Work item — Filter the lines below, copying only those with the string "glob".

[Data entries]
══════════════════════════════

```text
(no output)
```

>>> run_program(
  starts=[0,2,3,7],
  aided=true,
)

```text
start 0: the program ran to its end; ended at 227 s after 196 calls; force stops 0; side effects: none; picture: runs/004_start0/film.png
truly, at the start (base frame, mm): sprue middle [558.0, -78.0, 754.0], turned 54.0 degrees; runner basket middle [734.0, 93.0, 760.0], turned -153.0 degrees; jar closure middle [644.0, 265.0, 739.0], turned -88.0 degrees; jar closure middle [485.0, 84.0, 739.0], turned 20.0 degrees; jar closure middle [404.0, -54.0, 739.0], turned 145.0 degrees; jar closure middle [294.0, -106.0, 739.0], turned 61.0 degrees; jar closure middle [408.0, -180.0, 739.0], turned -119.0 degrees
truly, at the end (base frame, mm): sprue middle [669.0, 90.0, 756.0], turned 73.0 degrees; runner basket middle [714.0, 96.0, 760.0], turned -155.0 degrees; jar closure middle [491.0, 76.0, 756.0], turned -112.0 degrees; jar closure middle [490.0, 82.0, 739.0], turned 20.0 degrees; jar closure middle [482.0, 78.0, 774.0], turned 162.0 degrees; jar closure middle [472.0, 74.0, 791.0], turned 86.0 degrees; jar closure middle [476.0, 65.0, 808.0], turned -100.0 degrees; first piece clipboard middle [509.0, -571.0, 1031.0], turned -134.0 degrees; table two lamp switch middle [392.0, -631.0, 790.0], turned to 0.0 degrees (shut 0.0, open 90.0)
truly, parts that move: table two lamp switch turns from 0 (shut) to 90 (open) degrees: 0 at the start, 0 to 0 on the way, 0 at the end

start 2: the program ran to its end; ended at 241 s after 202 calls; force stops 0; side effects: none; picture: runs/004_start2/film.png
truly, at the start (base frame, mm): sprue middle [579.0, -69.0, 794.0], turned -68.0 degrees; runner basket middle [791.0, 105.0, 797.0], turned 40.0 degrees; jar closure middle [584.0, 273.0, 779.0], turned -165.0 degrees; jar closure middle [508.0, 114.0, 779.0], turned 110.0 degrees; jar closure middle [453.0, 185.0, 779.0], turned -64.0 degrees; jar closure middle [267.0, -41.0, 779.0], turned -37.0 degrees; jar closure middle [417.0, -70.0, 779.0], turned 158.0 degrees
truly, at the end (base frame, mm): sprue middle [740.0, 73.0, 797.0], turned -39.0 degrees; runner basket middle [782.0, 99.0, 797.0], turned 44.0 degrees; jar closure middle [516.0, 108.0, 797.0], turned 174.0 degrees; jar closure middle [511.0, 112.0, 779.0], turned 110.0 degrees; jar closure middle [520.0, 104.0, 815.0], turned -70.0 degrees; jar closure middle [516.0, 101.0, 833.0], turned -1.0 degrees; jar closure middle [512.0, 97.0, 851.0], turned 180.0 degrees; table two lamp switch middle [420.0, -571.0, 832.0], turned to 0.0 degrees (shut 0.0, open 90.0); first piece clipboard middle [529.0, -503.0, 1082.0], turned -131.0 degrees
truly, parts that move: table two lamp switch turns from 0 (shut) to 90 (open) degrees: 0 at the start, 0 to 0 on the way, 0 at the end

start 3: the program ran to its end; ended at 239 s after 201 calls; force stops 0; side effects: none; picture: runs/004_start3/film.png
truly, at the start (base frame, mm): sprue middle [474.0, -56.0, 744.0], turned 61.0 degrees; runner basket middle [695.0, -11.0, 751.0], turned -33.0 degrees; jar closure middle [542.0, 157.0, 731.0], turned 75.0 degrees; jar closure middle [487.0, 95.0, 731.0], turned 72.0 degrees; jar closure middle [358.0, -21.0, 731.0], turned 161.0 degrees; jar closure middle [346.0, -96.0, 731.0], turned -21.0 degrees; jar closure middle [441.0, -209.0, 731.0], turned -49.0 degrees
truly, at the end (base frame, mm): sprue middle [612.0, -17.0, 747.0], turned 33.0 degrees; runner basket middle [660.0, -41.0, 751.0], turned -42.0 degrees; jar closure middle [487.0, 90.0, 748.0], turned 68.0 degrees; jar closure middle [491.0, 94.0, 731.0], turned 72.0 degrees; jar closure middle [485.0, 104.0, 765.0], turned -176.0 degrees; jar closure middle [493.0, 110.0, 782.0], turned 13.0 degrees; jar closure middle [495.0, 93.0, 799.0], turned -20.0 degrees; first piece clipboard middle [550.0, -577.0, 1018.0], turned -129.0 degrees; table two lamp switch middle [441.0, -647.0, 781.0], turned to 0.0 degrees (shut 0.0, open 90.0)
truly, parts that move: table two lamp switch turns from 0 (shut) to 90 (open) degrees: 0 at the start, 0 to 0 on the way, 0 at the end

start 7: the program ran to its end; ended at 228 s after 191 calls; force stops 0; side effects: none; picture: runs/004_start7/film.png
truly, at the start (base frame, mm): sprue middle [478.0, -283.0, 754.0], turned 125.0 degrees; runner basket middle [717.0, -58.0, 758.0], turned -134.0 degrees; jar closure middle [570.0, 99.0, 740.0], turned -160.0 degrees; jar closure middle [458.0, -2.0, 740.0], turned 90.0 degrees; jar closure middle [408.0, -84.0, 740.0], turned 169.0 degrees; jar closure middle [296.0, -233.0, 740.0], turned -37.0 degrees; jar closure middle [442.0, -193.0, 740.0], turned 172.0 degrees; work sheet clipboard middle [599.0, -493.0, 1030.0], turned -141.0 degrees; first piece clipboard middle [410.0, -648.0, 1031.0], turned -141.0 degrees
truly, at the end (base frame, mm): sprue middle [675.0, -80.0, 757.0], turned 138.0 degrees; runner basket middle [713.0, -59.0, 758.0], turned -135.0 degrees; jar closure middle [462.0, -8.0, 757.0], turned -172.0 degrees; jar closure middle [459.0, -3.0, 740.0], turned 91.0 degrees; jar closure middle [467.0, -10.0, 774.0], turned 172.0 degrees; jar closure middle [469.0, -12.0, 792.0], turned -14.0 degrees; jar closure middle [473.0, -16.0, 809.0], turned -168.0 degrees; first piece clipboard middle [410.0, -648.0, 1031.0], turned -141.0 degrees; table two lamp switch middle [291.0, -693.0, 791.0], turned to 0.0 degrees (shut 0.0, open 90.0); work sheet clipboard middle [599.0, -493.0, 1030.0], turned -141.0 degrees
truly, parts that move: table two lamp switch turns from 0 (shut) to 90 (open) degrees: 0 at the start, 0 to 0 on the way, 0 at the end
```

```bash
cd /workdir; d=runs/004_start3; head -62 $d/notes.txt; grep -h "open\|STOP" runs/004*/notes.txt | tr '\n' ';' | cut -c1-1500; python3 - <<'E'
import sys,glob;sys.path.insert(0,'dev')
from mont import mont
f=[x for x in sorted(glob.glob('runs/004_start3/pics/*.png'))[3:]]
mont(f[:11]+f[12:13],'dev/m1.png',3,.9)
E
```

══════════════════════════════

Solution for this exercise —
import sys,glob;sys.path.insert(0,'dev')
f=[x for x in sorted(glob.glob('runs/004_start3/pics/*.png'))[3:]]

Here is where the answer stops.